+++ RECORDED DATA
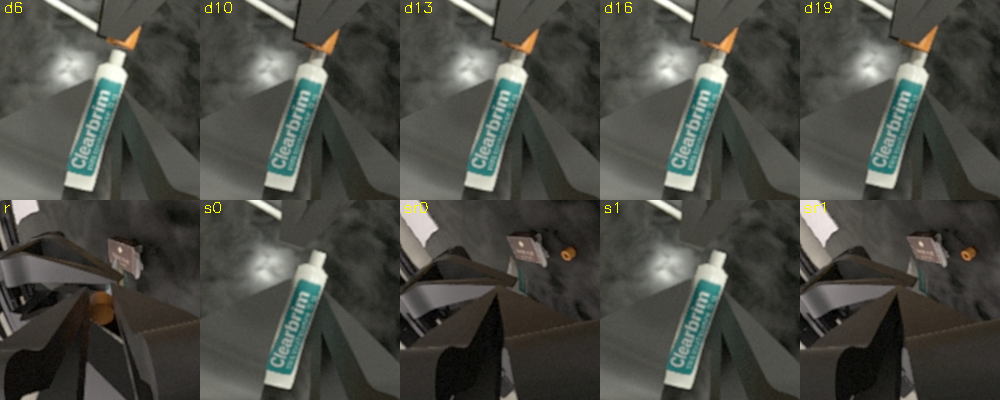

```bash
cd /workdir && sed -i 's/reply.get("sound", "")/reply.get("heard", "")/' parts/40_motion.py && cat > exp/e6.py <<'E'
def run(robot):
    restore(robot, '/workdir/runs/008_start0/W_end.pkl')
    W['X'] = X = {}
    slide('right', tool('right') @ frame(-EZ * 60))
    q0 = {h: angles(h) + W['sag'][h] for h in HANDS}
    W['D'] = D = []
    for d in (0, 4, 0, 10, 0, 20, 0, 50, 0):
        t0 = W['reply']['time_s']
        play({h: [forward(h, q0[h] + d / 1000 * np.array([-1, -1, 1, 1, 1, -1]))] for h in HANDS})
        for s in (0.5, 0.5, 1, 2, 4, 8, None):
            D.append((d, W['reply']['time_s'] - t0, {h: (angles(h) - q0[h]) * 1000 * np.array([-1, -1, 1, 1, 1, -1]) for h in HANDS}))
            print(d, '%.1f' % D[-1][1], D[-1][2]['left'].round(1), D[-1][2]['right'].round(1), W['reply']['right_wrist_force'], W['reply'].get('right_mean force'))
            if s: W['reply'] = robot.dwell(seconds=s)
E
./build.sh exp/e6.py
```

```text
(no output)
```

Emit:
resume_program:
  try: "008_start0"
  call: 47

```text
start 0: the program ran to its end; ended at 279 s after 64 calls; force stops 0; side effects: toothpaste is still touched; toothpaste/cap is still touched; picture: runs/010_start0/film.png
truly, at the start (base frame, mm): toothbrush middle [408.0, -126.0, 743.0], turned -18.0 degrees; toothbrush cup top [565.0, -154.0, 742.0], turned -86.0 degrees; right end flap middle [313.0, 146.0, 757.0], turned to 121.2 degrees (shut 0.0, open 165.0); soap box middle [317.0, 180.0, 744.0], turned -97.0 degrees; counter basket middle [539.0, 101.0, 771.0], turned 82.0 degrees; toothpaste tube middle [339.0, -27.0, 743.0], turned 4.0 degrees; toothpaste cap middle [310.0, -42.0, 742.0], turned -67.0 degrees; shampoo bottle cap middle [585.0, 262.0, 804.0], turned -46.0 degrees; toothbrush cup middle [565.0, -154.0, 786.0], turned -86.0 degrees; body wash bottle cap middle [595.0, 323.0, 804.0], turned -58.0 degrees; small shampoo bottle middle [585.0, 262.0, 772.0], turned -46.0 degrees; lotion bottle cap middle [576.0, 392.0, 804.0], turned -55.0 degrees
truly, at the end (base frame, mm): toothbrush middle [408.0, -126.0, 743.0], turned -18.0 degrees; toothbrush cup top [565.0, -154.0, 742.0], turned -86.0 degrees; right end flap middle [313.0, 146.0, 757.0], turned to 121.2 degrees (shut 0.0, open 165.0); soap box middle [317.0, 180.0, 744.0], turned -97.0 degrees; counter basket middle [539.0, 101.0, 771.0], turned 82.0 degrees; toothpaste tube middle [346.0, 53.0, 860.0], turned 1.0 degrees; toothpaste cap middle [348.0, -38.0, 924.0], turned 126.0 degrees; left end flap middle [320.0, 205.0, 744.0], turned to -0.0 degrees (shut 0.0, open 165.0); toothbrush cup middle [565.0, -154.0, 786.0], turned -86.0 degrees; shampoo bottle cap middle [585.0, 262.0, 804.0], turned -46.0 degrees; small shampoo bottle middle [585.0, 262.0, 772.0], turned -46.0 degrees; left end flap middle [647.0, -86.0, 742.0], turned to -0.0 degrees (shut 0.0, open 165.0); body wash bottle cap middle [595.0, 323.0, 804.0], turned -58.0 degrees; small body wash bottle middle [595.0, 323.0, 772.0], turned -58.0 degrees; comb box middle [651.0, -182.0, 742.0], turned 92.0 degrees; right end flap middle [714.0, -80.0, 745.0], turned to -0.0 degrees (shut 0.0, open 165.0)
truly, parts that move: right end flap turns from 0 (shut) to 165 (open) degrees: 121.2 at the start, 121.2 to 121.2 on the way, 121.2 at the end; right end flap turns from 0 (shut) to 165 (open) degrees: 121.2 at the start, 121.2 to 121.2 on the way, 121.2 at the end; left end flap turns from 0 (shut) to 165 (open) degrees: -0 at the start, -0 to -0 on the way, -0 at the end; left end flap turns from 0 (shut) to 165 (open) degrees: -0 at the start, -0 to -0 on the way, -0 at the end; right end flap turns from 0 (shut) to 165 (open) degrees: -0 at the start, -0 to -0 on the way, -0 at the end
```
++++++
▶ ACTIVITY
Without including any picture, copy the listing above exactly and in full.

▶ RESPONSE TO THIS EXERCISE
```bash
cd /workdir && sed -i 's/reply.get("sound", "")/reply.get("heard", "")/' parts/40_motion.py && cat > exp/e6.py <<'E'
def run(robot):
    restore(robot, '/workdir/runs/008_start0/W_end.pkl')
    W['X'] = X = {}
    slide('right', tool('right') @ frame(-EZ * 60))
    q0 = {h: angles(h) + W['sag'][h] for h in HANDS}
    W['D'] = D = []
    for d in (0, 4, 0, 10, 0, 20, 0, 50, 0):
        t0 = W['reply']['time_s']
        play({h: [forward(h, q0[h] + d / 1000 * np.array([-1, -1, 1, 1, 1, -1]))] for h in HANDS})
        for s in (0.5, 0.5, 1, 2, 4, 8, None):
            D.append((d, W['reply']['time_s'] - t0, {h: (angles(h) - q0[h]) * 1000 * np.array([-1, -1, 1, 1, 1, -1]) for h in HANDS}))
            print(d, '%.1f' % D[-1][1], D[-1][2]['left'].round(1), D[-1][2]['right'].round(1), W['reply']['right_wrist_force'], W['reply'].get('right_mean force'))
            if s: W['reply'] = robot.dwell(seconds=s)
E
./build.sh exp/e6.py
```

```text
(no output)
```

Emit:
resume_program:
  try: "008_start0"
  call: 47

```text
start 0: the program ran to its end; ended at 279 s after 64 calls; force stops 0; side effects: toothpaste is still touched; toothpaste/cap is still touched; picture: runs/010_start0/film.png
truly, at the start (base frame, mm): toothbrush middle [408.0, -126.0, 743.0], turned -18.0 degrees; toothbrush cup top [565.0, -154.0, 742.0], turned -86.0 degrees; right end flap middle [313.0, 146.0, 757.0], turned to 121.2 degrees (shut 0.0, open 165.0); soap box middle [317.0, 180.0, 744.0], turned -97.0 degrees; counter basket middle [539.0, 101.0, 771.0], turned 82.0 degrees; toothpaste tube middle [339.0, -27.0, 743.0], turned 4.0 degrees; toothpaste cap middle [310.0, -42.0, 742.0], turned -67.0 degrees; shampoo bottle cap middle [585.0, 262.0, 804.0], turned -46.0 degrees; toothbrush cup middle [565.0, -154.0, 786.0], turned -86.0 degrees; body wash bottle cap middle [595.0, 323.0, 804.0], turned -58.0 degrees; small shampoo bottle middle [585.0, 262.0, 772.0], turned -46.0 degrees; lotion bottle cap middle [576.0, 392.0, 804.0], turned -55.0 degrees
truly, at the end (base frame, mm): toothbrush middle [408.0, -126.0, 743.0], turned -18.0 degrees; toothbrush cup top [565.0, -154.0, 742.0], turned -86.0 degrees; right end flap middle [313.0, 146.0, 757.0], turned to 121.2 degrees (shut 0.0, open 165.0); soap box middle [317.0, 180.0, 744.0], turned -97.0 degrees; counter basket middle [539.0, 101.0, 771.0], turned 82.0 degrees; toothpaste tube middle [346.0, 53.0, 860.0], turned 1.0 degrees; toothpaste cap middle [348.0, -38.0, 924.0], turned 126.0 degrees; left end flap middle [320.0, 205.0, 744.0], turned to -0.0 degrees (shut 0.0, open 165.0); toothbrush cup middle [565.0, -154.0, 786.0], turned -86.0 degrees; shampoo bottle cap middle [585.0, 262.0, 804.0], turned -46.0 degrees; small shampoo bottle middle [585.0, 262.0, 772.0], turned -46.0 degrees; left end flap middle [647.0, -86.0, 742.0], turned to -0.0 degrees (shut 0.0, open 165.0); body wash bottle cap middle [595.0, 323.0, 804.0], turned -58.0 degrees; small body wash bottle middle [595.0, 323.0, 772.0], turned -58.0 degrees; comb box middle [651.0, -182.0, 742.0], turned 92.0 degrees; right end flap middle [714.0, -80.0, 745.0], turned to -0.0 degrees (shut 0.0, open 165.0)
truly, parts that move: right end flap turns from 0 (shut) to 165 (open) degrees: 121.2 at the start, 121.2 to 121.2 on the way, 121.2 at the end; right end flap turns from 0 (shut) to 165 (open) degrees: 121.2 at the start, 121.2 to 121.2 on the way, 121.2 at the end; left end flap turns from 0 (shut) to 165 (open) degrees: -0 at the start, -0 to -0 on the way, -0 at the end; left end flap turns from 0 (shut) to 165 (open) degrees: -0 at the start, -0 to -0 on the way, -0 at the end; right end flap turns from 0 (shut) to 165 (open) degrees: -0 at the start, -0 to -0 on the way, -0 at the end
```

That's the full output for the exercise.